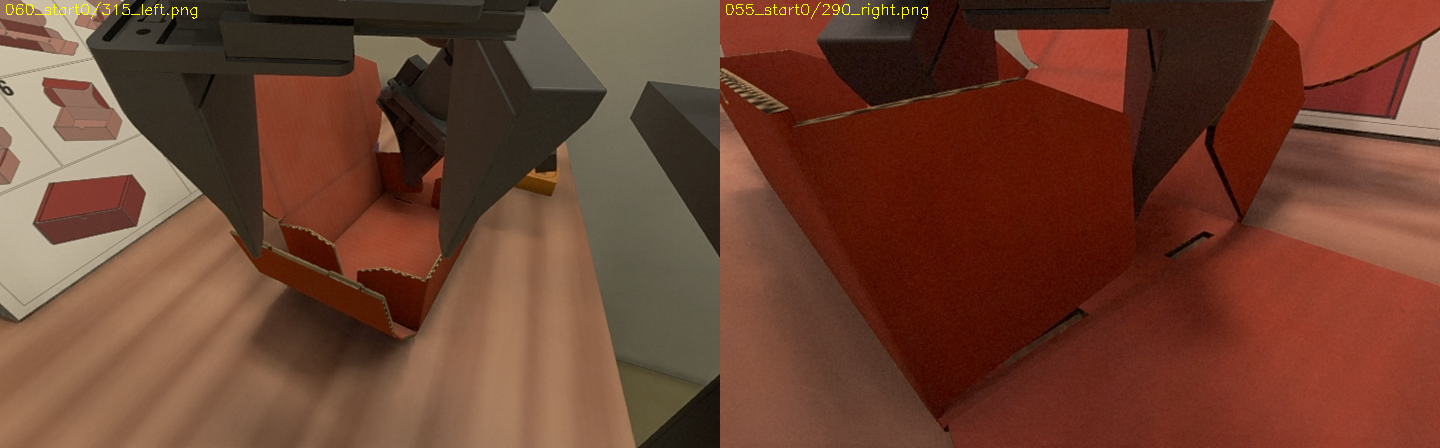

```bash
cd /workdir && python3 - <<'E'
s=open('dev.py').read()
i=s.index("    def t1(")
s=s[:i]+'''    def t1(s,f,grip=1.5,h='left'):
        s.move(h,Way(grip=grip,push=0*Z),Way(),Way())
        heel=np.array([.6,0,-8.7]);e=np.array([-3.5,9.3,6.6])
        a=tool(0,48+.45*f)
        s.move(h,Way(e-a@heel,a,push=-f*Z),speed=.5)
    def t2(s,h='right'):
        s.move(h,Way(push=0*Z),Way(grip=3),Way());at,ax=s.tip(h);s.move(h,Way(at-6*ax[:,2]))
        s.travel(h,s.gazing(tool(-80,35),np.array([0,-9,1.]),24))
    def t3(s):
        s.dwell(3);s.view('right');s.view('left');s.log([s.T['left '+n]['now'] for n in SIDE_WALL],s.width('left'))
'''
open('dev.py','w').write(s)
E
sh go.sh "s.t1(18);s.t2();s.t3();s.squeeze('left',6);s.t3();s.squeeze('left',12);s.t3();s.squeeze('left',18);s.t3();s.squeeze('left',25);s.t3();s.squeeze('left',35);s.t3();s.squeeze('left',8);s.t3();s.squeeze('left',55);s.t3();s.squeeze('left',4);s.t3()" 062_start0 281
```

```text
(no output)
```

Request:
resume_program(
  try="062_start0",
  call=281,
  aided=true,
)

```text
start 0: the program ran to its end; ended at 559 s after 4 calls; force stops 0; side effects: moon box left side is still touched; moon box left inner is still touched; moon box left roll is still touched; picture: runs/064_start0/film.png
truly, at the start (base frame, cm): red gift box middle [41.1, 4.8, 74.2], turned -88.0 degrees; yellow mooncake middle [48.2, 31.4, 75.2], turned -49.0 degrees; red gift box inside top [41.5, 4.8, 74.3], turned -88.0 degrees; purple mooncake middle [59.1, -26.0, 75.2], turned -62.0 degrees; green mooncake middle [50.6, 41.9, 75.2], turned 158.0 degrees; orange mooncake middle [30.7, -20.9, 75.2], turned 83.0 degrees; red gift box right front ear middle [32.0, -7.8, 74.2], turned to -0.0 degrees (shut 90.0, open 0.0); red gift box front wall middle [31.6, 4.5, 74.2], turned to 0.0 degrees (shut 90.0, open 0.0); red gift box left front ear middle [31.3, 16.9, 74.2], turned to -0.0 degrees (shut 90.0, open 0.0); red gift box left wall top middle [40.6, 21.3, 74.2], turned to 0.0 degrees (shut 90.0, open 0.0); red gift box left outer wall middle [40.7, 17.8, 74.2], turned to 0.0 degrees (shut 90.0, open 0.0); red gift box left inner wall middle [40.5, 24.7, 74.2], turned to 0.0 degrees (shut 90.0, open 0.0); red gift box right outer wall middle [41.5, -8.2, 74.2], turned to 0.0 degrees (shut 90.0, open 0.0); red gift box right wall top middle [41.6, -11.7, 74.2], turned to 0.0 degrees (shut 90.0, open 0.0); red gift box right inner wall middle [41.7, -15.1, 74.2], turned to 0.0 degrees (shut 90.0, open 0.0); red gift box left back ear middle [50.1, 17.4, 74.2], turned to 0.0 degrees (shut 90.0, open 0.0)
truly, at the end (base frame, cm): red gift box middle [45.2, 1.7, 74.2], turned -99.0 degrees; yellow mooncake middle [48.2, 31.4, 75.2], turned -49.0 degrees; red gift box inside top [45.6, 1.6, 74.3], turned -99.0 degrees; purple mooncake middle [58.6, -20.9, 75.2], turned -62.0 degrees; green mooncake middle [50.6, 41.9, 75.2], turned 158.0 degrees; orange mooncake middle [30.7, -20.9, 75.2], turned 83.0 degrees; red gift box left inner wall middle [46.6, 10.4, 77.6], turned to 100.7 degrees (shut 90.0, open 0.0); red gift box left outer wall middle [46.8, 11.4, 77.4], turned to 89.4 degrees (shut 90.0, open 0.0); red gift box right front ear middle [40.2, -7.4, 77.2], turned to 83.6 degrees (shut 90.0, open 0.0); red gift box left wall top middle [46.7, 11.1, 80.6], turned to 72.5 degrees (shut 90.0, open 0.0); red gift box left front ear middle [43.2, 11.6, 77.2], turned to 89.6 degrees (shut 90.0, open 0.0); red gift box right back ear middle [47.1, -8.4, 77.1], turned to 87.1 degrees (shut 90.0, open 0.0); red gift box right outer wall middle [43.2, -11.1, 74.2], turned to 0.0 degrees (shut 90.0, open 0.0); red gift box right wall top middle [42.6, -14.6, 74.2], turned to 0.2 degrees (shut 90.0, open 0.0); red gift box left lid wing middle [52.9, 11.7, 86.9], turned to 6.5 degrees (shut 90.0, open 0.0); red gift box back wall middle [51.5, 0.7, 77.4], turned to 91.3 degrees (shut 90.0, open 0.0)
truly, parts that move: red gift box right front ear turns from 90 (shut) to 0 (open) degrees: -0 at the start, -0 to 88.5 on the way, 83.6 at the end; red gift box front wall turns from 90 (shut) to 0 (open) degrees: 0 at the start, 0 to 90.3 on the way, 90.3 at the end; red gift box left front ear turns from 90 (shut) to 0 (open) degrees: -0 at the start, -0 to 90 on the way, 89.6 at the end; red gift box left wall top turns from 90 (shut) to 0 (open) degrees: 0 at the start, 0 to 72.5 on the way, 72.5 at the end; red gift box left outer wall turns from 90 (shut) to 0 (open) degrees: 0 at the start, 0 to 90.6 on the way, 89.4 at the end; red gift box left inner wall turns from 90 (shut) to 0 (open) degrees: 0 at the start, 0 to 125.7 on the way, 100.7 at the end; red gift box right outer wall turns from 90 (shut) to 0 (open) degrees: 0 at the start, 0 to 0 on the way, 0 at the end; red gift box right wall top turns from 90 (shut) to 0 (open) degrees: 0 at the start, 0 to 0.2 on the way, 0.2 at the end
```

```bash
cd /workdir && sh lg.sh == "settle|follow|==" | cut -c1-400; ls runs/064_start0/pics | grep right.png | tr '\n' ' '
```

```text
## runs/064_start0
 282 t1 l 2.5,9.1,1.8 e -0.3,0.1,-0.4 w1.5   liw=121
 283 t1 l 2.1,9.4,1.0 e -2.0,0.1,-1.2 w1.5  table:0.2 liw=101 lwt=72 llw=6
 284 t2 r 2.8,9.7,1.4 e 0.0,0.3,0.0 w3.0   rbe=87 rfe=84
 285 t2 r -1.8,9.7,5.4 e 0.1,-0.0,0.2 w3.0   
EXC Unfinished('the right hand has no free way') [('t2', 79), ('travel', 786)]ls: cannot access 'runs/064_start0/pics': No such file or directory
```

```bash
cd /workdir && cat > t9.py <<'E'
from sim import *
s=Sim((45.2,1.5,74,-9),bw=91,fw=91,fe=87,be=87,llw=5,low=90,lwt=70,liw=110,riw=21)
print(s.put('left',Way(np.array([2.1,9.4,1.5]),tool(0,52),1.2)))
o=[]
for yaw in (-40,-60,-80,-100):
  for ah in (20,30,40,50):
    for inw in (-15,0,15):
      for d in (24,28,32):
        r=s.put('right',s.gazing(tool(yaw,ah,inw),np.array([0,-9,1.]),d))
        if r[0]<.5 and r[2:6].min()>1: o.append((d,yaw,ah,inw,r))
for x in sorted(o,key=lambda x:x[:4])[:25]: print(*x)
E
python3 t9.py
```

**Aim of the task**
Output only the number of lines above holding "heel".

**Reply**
2